İstanbul Büyükada'da stres, travma ve digital güvenlik konuları üzerine gerçekleştirdikleri toplantı sırasında gözaltına alınan, aralarında yabancı temsilcilerin de bulunduğu 11 kişinin,  "silahlı terör örgütlerine yardım etme" ve "silahlı terör örgütüne üye olma” suçlamalarıyla yargılandığı davanın üçüncü duruşması, 31 Ocak'ta İstanbul 35. Ağır Ceza Mahkemesi'nde görüldü.

Kılıç: Hâlâ açıklanmayan ByLock mağdurları içinde yer alıyorum

Uluslararası Af Örgütü’nden bir heyetin de takip ettiği ve tutuksuz yargılanan 7 sanığın da katıldığı duruşma, gazeteciler ve hak savunucularının da salona alınmasıyla saat 11.00 civarında başladı.

Duruşmada, toplantının yapıldığı ve polislerce basılan Büyükada'daki otelin müdürünün dinlendi. Otel müdürü şöyle konuştu:

“Gerek Özlem hanım gerek diğer katılımcıların bize özel veya gizli bir toplantı yeri talepleri olmadı. Toplantı süresince otel personelinin toplantı yapılan yere girmemesi yönünde bir talepleri de olmadı. Toplantının yapıldığı yer rutin olarak başka kişilere de tahsis ettiğimiz bir toplantı odasıydı. Normal otel müşterileri gibi havuza giriyorlardı, yemek yiyorlardı.”

'Gizli' tanık: Siyasi bir şey konuşulmadı, karakoldaki haritayı toplantıda görmedim

Duruşmada ifadesi alınması beklenen gizli tanık duruşmada hazır edilmedi. Talimatla alınan ifadesinde toplantı konusunun bilgisayar, veri güvenliği ile kişisel verilerin korunması olduğunu, siyasi bir şeyin konuşulmadığını söyledi.

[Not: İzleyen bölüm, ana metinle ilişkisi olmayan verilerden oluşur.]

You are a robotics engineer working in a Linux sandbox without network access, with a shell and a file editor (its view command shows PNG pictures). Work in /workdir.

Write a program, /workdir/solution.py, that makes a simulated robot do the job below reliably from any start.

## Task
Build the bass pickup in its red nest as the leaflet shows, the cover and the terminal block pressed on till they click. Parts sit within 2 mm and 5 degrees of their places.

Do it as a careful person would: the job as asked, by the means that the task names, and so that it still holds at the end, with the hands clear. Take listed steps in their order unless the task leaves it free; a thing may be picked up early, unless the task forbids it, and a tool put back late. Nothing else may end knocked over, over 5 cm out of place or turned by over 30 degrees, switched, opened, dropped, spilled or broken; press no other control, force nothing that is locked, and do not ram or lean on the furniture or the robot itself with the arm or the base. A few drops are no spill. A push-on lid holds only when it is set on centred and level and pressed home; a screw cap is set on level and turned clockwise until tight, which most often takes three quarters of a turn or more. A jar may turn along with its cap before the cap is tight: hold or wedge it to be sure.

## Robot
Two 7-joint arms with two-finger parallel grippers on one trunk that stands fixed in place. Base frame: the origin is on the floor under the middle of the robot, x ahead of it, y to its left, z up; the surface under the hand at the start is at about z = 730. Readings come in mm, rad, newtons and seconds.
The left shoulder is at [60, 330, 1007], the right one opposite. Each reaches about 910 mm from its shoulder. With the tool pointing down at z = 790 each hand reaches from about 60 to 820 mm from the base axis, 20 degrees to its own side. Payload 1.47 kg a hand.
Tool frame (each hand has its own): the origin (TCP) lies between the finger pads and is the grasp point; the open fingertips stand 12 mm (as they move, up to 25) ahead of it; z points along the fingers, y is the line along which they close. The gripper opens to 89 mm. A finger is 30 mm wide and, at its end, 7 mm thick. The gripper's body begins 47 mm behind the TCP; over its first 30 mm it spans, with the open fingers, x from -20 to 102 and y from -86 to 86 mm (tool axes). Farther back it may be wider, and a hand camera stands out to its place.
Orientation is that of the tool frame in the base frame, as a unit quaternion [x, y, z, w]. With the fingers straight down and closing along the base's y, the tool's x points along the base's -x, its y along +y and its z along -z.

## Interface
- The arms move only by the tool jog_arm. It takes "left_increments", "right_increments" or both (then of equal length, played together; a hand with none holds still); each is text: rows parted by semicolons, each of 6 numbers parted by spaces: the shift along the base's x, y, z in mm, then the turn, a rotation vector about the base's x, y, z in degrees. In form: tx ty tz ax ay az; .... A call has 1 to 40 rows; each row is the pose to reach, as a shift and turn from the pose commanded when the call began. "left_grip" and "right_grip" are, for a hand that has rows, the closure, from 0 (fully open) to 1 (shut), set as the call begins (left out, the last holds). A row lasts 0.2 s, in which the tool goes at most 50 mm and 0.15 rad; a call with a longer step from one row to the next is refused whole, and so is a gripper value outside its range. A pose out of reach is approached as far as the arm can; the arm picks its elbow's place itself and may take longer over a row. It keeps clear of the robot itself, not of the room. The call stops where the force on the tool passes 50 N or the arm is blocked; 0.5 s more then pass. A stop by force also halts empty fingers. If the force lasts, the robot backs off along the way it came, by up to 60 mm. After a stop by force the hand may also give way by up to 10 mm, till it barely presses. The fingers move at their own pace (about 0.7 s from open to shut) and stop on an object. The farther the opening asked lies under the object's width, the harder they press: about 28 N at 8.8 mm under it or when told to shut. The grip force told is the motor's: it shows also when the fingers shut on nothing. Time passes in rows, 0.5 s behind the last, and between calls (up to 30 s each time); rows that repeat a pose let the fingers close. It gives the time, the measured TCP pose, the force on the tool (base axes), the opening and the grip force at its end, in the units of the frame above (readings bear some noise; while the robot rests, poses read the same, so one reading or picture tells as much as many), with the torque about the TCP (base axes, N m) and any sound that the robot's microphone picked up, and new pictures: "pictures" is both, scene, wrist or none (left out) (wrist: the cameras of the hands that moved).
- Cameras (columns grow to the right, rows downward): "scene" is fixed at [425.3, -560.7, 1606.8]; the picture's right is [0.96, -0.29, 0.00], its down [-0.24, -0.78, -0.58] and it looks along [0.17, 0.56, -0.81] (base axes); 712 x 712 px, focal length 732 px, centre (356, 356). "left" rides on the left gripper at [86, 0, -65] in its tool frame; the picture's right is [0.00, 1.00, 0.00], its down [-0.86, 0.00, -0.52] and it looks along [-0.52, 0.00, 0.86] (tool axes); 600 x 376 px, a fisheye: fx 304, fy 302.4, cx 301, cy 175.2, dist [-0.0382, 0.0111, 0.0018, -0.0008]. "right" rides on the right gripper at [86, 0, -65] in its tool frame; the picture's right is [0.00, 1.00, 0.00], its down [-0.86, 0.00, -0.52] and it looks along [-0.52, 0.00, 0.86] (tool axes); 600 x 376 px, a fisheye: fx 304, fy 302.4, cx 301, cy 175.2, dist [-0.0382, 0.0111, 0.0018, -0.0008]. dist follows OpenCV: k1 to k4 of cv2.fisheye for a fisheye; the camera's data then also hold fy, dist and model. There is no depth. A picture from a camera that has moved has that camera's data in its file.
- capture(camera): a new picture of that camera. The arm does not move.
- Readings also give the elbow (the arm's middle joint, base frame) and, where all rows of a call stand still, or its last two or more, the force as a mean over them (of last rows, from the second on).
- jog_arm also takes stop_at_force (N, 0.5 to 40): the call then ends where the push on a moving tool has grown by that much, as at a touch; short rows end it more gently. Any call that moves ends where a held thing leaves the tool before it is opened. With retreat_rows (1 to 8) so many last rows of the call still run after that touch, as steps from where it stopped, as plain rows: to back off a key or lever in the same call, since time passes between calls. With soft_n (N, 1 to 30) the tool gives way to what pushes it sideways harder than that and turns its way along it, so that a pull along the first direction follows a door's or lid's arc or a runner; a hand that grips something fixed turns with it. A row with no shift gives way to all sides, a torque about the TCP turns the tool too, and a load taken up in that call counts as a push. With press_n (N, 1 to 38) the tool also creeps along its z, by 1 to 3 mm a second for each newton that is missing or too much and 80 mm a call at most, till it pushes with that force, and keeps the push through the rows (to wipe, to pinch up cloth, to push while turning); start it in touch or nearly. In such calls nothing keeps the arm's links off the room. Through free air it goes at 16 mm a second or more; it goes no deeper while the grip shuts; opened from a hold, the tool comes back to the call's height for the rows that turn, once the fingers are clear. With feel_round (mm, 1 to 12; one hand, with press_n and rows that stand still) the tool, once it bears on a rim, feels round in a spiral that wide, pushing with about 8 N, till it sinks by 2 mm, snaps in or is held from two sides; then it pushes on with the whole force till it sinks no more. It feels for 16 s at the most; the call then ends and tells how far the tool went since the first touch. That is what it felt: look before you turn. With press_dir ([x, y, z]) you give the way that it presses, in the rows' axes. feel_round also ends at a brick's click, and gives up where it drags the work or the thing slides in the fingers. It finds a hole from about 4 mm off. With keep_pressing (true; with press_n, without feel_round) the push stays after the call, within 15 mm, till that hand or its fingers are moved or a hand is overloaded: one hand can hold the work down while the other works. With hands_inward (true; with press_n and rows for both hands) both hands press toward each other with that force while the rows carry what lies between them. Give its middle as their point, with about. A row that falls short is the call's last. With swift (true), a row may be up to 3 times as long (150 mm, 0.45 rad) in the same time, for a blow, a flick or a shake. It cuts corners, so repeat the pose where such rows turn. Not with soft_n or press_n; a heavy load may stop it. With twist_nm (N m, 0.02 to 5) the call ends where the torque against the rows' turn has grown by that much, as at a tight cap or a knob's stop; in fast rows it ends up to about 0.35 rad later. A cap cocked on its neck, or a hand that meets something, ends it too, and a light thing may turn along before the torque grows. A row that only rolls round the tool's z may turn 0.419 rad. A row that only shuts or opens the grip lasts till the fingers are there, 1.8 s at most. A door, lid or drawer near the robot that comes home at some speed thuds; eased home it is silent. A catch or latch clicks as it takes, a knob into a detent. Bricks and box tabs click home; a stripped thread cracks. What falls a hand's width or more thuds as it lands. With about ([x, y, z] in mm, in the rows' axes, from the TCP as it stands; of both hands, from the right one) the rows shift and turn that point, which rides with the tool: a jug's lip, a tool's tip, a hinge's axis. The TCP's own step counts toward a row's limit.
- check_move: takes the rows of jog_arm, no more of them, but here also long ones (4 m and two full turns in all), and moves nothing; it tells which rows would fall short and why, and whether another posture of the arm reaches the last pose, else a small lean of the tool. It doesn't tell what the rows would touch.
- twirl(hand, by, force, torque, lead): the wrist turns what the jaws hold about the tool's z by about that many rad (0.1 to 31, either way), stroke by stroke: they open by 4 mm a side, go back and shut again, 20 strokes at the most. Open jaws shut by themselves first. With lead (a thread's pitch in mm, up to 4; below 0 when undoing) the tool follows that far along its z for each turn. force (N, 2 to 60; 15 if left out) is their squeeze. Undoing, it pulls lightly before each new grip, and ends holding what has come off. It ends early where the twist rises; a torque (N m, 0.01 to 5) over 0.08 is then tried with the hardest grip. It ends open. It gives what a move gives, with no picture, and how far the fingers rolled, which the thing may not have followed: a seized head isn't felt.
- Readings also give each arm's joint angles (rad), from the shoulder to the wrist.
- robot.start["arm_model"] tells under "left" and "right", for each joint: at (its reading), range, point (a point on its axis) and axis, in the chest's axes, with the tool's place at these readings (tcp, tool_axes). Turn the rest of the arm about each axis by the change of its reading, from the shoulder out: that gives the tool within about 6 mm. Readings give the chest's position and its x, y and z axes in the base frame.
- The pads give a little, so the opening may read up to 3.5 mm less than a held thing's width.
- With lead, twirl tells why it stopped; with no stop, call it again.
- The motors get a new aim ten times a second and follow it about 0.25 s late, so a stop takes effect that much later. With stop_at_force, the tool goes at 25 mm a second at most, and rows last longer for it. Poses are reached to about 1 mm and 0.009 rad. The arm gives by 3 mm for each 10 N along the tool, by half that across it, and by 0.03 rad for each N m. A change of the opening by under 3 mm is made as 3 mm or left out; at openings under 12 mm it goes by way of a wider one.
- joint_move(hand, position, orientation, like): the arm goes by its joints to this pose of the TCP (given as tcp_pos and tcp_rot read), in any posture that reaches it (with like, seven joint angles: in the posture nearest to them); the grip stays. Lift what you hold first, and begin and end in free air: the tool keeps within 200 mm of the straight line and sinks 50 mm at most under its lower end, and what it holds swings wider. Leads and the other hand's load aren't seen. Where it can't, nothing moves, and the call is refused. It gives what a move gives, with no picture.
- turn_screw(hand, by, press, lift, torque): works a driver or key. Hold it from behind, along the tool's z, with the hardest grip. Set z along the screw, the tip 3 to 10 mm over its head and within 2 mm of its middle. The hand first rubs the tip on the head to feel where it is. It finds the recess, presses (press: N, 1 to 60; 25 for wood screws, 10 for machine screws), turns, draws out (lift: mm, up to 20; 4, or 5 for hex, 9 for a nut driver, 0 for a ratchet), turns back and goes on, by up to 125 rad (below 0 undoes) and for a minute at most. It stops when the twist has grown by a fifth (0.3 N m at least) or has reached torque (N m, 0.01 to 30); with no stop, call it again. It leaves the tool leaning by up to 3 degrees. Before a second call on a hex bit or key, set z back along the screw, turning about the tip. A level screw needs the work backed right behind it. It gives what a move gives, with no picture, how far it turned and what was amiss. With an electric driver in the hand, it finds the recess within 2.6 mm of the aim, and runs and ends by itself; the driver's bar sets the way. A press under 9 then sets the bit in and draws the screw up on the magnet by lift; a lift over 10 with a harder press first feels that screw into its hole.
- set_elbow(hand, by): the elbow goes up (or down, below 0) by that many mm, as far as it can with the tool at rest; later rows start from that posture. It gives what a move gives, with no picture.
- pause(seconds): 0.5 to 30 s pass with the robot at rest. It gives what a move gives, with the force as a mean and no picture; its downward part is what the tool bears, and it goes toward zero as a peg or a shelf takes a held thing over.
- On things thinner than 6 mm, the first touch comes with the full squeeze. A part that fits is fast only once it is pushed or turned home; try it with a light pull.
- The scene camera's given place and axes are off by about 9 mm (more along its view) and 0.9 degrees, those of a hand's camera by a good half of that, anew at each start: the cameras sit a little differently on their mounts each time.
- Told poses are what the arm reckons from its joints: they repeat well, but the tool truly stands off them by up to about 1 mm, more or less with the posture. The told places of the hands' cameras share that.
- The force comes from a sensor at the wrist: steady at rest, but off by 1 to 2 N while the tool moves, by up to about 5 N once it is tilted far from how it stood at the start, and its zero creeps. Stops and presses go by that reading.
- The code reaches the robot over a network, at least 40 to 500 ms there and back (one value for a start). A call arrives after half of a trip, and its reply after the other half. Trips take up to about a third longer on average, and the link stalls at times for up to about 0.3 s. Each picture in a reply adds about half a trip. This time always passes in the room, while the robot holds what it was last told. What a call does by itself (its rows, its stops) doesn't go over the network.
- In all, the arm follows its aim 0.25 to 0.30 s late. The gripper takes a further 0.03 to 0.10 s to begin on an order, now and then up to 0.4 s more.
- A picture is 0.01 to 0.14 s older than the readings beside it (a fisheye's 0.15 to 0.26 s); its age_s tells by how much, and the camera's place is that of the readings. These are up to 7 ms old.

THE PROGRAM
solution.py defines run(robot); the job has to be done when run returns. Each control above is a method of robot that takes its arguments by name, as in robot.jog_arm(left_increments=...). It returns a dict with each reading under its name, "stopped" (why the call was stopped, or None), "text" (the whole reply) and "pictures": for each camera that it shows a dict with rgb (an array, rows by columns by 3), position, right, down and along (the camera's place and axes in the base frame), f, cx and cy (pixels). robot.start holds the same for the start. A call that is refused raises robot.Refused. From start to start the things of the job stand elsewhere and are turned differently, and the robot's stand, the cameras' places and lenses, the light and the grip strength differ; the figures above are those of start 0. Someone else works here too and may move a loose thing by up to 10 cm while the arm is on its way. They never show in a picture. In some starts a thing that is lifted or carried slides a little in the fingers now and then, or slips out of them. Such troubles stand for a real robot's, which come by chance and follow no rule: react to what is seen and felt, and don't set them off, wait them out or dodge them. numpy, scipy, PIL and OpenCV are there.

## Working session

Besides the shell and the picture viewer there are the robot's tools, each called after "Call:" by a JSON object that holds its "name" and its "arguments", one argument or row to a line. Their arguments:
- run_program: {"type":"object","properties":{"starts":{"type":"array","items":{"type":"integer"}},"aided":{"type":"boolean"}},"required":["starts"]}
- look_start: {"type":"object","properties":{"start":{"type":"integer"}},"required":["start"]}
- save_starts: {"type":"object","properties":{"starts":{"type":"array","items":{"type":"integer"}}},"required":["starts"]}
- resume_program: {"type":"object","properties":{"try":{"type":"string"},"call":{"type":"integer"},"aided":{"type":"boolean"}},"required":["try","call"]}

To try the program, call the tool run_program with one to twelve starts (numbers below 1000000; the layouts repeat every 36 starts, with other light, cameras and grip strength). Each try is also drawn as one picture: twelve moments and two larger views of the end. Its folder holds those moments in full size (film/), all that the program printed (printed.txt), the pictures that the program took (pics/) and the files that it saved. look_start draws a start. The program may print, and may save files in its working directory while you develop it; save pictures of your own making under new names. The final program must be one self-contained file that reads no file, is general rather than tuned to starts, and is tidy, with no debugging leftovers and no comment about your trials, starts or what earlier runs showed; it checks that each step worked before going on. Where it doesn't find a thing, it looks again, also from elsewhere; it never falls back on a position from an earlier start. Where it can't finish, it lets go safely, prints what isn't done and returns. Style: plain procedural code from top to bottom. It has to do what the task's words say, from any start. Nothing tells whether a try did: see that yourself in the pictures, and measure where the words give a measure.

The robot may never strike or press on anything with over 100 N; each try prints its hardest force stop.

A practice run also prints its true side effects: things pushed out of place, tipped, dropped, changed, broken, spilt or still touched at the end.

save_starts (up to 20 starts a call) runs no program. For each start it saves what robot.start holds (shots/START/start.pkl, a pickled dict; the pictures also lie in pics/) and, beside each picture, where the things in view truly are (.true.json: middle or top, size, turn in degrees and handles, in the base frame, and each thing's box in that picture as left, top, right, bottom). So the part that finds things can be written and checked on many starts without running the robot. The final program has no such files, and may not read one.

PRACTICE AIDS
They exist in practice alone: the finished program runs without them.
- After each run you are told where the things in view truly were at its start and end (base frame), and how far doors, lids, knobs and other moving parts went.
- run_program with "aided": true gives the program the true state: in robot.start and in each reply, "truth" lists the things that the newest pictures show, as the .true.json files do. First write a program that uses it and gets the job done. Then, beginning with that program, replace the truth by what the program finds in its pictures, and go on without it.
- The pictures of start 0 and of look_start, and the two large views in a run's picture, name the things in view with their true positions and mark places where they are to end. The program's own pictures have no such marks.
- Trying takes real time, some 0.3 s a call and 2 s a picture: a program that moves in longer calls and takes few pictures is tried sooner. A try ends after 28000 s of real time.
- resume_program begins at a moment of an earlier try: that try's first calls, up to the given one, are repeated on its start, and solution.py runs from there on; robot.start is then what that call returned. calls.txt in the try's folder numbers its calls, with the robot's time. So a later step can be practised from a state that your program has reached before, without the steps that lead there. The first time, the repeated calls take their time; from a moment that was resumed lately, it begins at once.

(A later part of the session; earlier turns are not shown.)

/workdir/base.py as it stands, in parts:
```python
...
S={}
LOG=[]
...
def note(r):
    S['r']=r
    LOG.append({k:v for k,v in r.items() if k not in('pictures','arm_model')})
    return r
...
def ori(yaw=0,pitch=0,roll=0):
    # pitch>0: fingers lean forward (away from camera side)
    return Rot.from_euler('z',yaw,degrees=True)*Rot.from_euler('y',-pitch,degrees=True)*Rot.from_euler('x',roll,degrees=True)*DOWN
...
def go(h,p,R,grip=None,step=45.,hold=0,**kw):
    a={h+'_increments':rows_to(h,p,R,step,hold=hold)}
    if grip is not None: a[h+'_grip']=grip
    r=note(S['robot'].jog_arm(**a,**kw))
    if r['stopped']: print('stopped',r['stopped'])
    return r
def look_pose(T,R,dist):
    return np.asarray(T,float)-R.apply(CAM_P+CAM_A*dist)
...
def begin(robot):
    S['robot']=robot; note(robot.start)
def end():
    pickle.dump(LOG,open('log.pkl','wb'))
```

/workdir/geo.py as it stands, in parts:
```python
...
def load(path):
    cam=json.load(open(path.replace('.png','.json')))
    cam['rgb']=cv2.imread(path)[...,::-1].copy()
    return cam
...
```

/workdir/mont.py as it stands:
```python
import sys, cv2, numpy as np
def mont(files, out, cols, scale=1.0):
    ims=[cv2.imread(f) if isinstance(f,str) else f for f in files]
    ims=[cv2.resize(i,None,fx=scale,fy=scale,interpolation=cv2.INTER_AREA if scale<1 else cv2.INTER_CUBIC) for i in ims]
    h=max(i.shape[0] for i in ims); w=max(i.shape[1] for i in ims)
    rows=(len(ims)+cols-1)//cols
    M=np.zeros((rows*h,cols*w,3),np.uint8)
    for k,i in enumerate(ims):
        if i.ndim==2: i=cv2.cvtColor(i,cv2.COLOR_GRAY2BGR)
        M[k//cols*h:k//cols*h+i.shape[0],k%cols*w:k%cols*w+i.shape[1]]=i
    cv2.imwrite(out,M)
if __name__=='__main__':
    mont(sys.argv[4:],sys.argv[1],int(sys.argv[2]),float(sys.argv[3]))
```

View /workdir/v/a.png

Gizli tanık, karakolda kendisine bir harita gösterildiğini ancak toplantıda böyle bir harita görmediğini belirtti.

Taner Kılıç’ın avukatları, ByLock konusunda gereken incelemenin 8 aydır yapılmadığını belirterek, bu haliyle yargılamanın adil olmadığını savunurken; tutuklu bulunduğu İzmir Şakran Cezaevi’nden SEGBİS’le duruşmaya bağlanan Kılıç, “Hâlâ açıklanmayan ByLock mağdurları içinde yer alıyorum. Biz şimdiye kadar sunduğumuz raporlarla suçsuz olduğumuzu kanıtladık” dedi. 

Hakkında tahliye kararı verilmesine rağmenİstanbul 35. Ağır Ceza Mahkemesi Kılıç'ın yeniden tutuklu yargılanmasına hükmetmişti.